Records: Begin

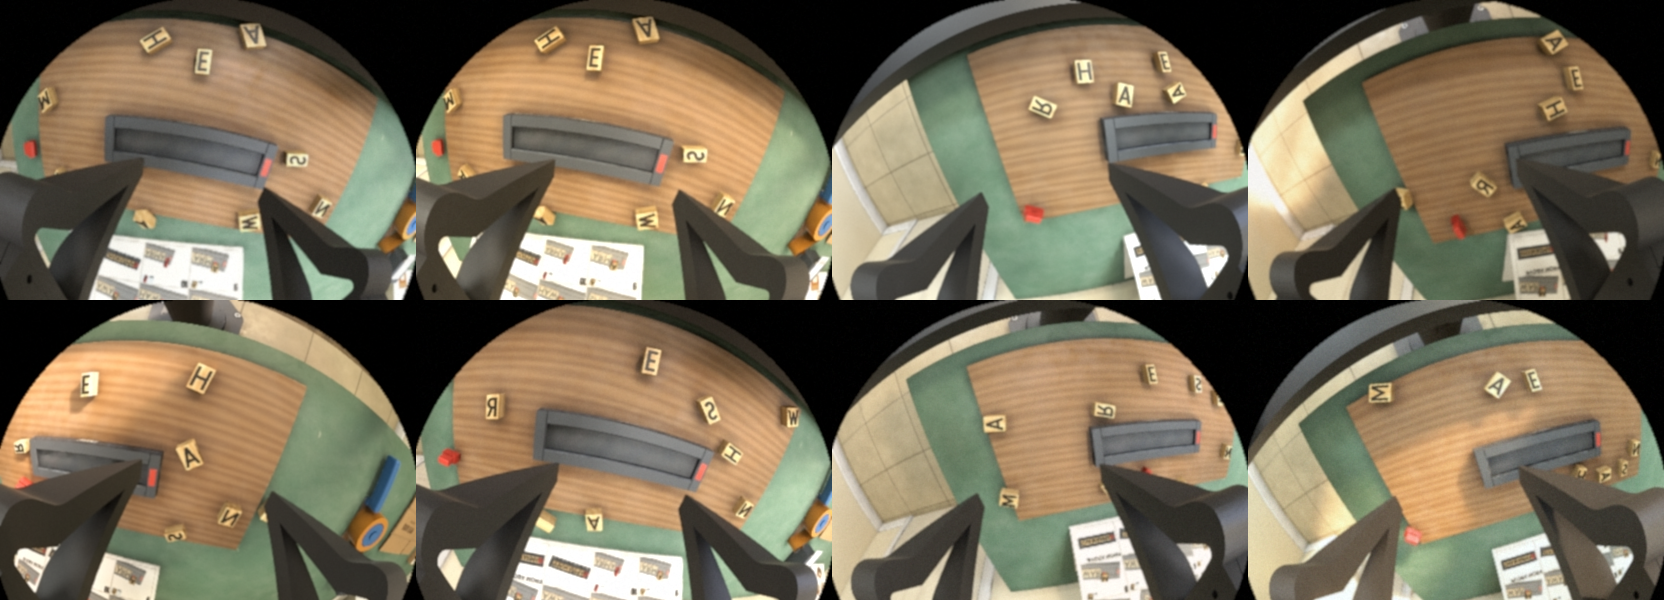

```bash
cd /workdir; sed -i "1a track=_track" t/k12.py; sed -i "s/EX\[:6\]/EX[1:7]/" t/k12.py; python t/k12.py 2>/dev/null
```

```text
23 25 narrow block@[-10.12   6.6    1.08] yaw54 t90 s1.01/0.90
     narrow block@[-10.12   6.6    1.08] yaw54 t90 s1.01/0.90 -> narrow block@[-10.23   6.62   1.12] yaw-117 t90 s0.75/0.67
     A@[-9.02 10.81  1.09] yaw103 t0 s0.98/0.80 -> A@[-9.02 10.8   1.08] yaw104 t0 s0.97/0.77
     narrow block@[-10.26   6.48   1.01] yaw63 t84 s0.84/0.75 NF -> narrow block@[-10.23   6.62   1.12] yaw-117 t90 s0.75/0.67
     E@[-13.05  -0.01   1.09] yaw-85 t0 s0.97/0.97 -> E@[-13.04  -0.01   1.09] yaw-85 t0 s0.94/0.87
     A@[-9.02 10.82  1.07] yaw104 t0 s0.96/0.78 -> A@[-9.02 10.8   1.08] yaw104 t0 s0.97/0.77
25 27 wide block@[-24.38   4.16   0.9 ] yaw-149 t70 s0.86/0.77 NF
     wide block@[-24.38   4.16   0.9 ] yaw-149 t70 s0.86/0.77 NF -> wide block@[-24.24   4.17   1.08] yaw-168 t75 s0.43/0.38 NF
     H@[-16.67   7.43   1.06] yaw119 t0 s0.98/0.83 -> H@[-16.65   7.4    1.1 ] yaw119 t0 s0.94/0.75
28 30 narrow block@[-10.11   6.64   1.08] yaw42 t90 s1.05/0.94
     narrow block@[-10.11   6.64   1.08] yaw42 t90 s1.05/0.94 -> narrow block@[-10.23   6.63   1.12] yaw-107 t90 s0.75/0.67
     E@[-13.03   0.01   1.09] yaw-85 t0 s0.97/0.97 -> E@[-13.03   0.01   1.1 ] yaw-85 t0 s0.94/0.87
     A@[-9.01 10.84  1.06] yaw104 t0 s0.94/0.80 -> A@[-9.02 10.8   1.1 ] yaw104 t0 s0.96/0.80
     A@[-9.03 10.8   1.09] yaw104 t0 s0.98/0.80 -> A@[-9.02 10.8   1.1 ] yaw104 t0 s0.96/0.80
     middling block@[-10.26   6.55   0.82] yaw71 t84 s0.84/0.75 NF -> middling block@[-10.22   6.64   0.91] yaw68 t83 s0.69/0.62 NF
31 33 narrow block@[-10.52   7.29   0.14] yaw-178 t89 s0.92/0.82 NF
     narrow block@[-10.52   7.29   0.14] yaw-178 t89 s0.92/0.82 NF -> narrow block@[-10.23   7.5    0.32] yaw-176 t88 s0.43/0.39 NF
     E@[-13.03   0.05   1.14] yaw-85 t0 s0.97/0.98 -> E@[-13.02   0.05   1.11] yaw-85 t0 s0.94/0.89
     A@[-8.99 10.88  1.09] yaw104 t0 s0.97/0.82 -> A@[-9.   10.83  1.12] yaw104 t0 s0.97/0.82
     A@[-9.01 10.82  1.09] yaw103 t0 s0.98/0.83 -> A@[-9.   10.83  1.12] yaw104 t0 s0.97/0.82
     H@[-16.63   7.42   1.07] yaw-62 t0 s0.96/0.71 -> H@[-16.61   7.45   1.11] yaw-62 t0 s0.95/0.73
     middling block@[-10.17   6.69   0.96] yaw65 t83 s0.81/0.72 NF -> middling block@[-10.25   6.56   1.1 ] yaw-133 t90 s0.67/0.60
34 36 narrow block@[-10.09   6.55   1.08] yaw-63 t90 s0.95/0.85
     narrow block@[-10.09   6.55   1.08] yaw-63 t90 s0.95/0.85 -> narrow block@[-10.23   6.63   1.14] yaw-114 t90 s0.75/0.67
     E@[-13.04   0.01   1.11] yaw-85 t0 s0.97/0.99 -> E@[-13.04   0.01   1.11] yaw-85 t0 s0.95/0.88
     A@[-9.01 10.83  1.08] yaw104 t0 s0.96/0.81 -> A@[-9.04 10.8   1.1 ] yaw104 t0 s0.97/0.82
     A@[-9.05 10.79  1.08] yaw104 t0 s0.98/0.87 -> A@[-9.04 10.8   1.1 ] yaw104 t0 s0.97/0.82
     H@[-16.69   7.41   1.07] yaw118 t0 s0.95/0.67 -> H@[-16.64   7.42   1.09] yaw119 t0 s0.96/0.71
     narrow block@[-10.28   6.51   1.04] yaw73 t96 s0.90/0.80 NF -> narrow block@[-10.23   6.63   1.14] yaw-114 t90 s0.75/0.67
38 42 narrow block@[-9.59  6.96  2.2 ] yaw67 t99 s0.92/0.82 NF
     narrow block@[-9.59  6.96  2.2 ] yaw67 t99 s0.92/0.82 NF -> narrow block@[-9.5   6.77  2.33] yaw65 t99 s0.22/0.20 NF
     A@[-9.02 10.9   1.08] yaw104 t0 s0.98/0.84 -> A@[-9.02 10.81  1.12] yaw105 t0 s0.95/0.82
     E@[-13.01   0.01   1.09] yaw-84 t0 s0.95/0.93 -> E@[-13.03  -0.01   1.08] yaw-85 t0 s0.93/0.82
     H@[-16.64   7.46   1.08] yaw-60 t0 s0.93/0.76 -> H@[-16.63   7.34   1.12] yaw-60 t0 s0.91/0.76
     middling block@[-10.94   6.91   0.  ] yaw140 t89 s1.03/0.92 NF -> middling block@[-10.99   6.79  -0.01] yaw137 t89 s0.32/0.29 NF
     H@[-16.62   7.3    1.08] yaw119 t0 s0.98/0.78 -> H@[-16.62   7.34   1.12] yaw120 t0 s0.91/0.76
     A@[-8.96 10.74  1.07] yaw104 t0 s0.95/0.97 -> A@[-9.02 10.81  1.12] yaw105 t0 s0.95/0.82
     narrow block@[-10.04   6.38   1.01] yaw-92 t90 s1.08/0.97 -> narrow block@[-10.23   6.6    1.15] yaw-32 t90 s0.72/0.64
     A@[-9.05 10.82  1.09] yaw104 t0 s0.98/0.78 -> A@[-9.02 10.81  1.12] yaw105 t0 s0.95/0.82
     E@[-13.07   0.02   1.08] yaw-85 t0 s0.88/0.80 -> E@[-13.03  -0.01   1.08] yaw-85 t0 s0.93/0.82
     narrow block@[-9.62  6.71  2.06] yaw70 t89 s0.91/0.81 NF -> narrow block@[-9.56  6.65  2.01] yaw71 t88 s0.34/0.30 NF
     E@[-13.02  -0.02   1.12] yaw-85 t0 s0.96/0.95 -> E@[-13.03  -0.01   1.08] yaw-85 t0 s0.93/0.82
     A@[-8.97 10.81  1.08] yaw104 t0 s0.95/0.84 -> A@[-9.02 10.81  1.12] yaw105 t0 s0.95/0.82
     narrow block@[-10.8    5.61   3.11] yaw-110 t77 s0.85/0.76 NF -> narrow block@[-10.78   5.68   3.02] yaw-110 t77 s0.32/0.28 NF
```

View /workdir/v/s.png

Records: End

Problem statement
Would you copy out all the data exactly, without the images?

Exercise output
```bash
cd /workdir; sed -i "1a track=_track" t/k12.py; sed -i "s/EX\[:6\]/EX[1:7]/" t/k12.py; python t/k12.py 2>/dev/null
```

```text
23 25 narrow block@[-10.12   6.6    1.08] yaw54 t90 s1.01/0.90
     narrow block@[-10.12   6.6    1.08] yaw54 t90 s1.01/0.90 -> narrow block@[-10.23   6.62   1.12] yaw-117 t90 s0.75/0.67
     A@[-9.02 10.81  1.09] yaw103 t0 s0.98/0.80 -> A@[-9.02 10.8   1.08] yaw104 t0 s0.97/0.77
     narrow block@[-10.26   6.48   1.01] yaw63 t84 s0.84/0.75 NF -> narrow block@[-10.23   6.62   1.12] yaw-117 t90 s0.75/0.67
     E@[-13.05  -0.01   1.09] yaw-85 t0 s0.97/0.97 -> E@[-13.04  -0.01   1.09] yaw-85 t0 s0.94/0.87
     A@[-9.02 10.82  1.07] yaw104 t0 s0.96/0.78 -> A@[-9.02 10.8   1.08] yaw104 t0 s0.97/0.77
25 27 wide block@[-24.38   4.16   0.9 ] yaw-149 t70 s0.86/0.77 NF
     wide block@[-24.38   4.16   0.9 ] yaw-149 t70 s0.86/0.77 NF -> wide block@[-24.24   4.17   1.08] yaw-168 t75 s0.43/0.38 NF
     H@[-16.67   7.43   1.06] yaw119 t0 s0.98/0.83 -> H@[-16.65   7.4    1.1 ] yaw119 t0 s0.94/0.75
28 30 narrow block@[-10.11   6.64   1.08] yaw42 t90 s1.05/0.94
     narrow block@[-10.11   6.64   1.08] yaw42 t90 s1.05/0.94 -> narrow block@[-10.23   6.63   1.12] yaw-107 t90 s0.75/0.67
     E@[-13.03   0.01   1.09] yaw-85 t0 s0.97/0.97 -> E@[-13.03   0.01   1.1 ] yaw-85 t0 s0.94/0.87
     A@[-9.01 10.84  1.06] yaw104 t0 s0.94/0.80 -> A@[-9.02 10.8   1.1 ] yaw104 t0 s0.96/0.80
     A@[-9.03 10.8   1.09] yaw104 t0 s0.98/0.80 -> A@[-9.02 10.8   1.1 ] yaw104 t0 s0.96/0.80
     middling block@[-10.26   6.55   0.82] yaw71 t84 s0.84/0.75 NF -> middling block@[-10.22   6.64   0.91] yaw68 t83 s0.69/0.62 NF
31 33 narrow block@[-10.52   7.29   0.14] yaw-178 t89 s0.92/0.82 NF
     narrow block@[-10.52   7.29   0.14] yaw-178 t89 s0.92/0.82 NF -> narrow block@[-10.23   7.5    0.32] yaw-176 t88 s0.43/0.39 NF
     E@[-13.03   0.05   1.14] yaw-85 t0 s0.97/0.98 -> E@[-13.02   0.05   1.11] yaw-85 t0 s0.94/0.89
     A@[-8.99 10.88  1.09] yaw104 t0 s0.97/0.82 -> A@[-9.   10.83  1.12] yaw104 t0 s0.97/0.82
     A@[-9.01 10.82  1.09] yaw103 t0 s0.98/0.83 -> A@[-9.   10.83  1.12] yaw104 t0 s0.97/0.82
     H@[-16.63   7.42   1.07] yaw-62 t0 s0.96/0.71 -> H@[-16.61   7.45   1.11] yaw-62 t0 s0.95/0.73
     middling block@[-10.17   6.69   0.96] yaw65 t83 s0.81/0.72 NF -> middling block@[-10.25   6.56   1.1 ] yaw-133 t90 s0.67/0.60
34 36 narrow block@[-10.09   6.55   1.08] yaw-63 t90 s0.95/0.85
     narrow block@[-10.09   6.55   1.08] yaw-63 t90 s0.95/0.85 -> narrow block@[-10.23   6.63   1.14] yaw-114 t90 s0.75/0.67
     E@[-13.04   0.01   1.11] yaw-85 t0 s0.97/0.99 -> E@[-13.04   0.01   1.11] yaw-85 t0 s0.95/0.88
     A@[-9.01 10.83  1.08] yaw104 t0 s0.96/0.81 -> A@[-9.04 10.8   1.1 ] yaw104 t0 s0.97/0.82
     A@[-9.05 10.79  1.08] yaw104 t0 s0.98/0.87 -> A@[-9.04 10.8   1.1 ] yaw104 t0 s0.97/0.82
     H@[-16.69   7.41   1.07] yaw118 t0 s0.95/0.67 -> H@[-16.64   7.42   1.09] yaw119 t0 s0.96/0.71
     narrow block@[-10.28   6.51   1.04] yaw73 t96 s0.90/0.80 NF -> narrow block@[-10.23   6.63   1.14] yaw-114 t90 s0.75/0.67
38 42 narrow block@[-9.59  6.96  2.2 ] yaw67 t99 s0.92/0.82 NF
     narrow block@[-9.59  6.96  2.2 ] yaw67 t99 s0.92/0.82 NF -> narrow block@[-9.5   6.77  2.33] yaw65 t99 s0.22/0.20 NF
     A@[-9.02 10.9   1.08] yaw104 t0 s0.98/0.84 -> A@[-9.02 10.81  1.12] yaw105 t0 s0.95/0.82
     E@[-13.01   0.01   1.09] yaw-84 t0 s0.95/0.93 -> E@[-13.03  -0.01   1.08] yaw-85 t0 s0.93/0.82
     H@[-16.64   7.46   1.08] yaw-60 t0 s0.93/0.76 -> H@[-16.63   7.34   1.12] yaw-60 t0 s0.91/0.76
     middling block@[-10.94   6.91   0.  ] yaw140 t89 s1.03/0.92 NF -> middling block@[-10.99   6.79  -0.01] yaw137 t89 s0.32/0.29 NF
     H@[-16.62   7.3    1.08] yaw119 t0 s0.98/0.78 -> H@[-16.62   7.34   1.12] yaw120 t0 s0.91/0.76
     A@[-8.96 10.74  1.07] yaw104 t0 s0.95/0.97 -> A@[-9.02 10.81  1.12] yaw105 t0 s0.95/0.82
     narrow block@[-10.04   6.38   1.01] yaw-92 t90 s1.08/0.97 -> narrow block@[-10.23   6.6    1.15] yaw-32 t90 s0.72/0.64
     A@[-9.05 10.82  1.09] yaw104 t0 s0.98/0.78 -> A@[-9.02 10.81  1.12] yaw105 t0 s0.95/0.82
     E@[-13.07   0.02   1.08] yaw-85 t0 s0.88/0.80 -> E@[-13.03  -0.01   1.08] yaw-85 t0 s0.93/0.82
     narrow block@[-9.62  6.71  2.06] yaw70 t89 s0.91/0.81 NF -> narrow block@[-9.56  6.65  2.01] yaw71 t88 s0.34/0.30 NF
     E@[-13.02  -0.02   1.12] yaw-85 t0 s0.96/0.95 -> E@[-13.03  -0.01   1.08] yaw-85 t0 s0.93/0.82
     A@[-8.97 10.81  1.08] yaw104 t0 s0.95/0.84 -> A@[-9.02 10.81  1.12] yaw105 t0 s0.95/0.82
     narrow block@[-10.8    5.61   3.11] yaw-110 t77 s0.85/0.76 NF -> narrow block@[-10.78   5.68   3.02] yaw-110 t77 s0.32/0.28 NF
```

View /workdir/v/s.png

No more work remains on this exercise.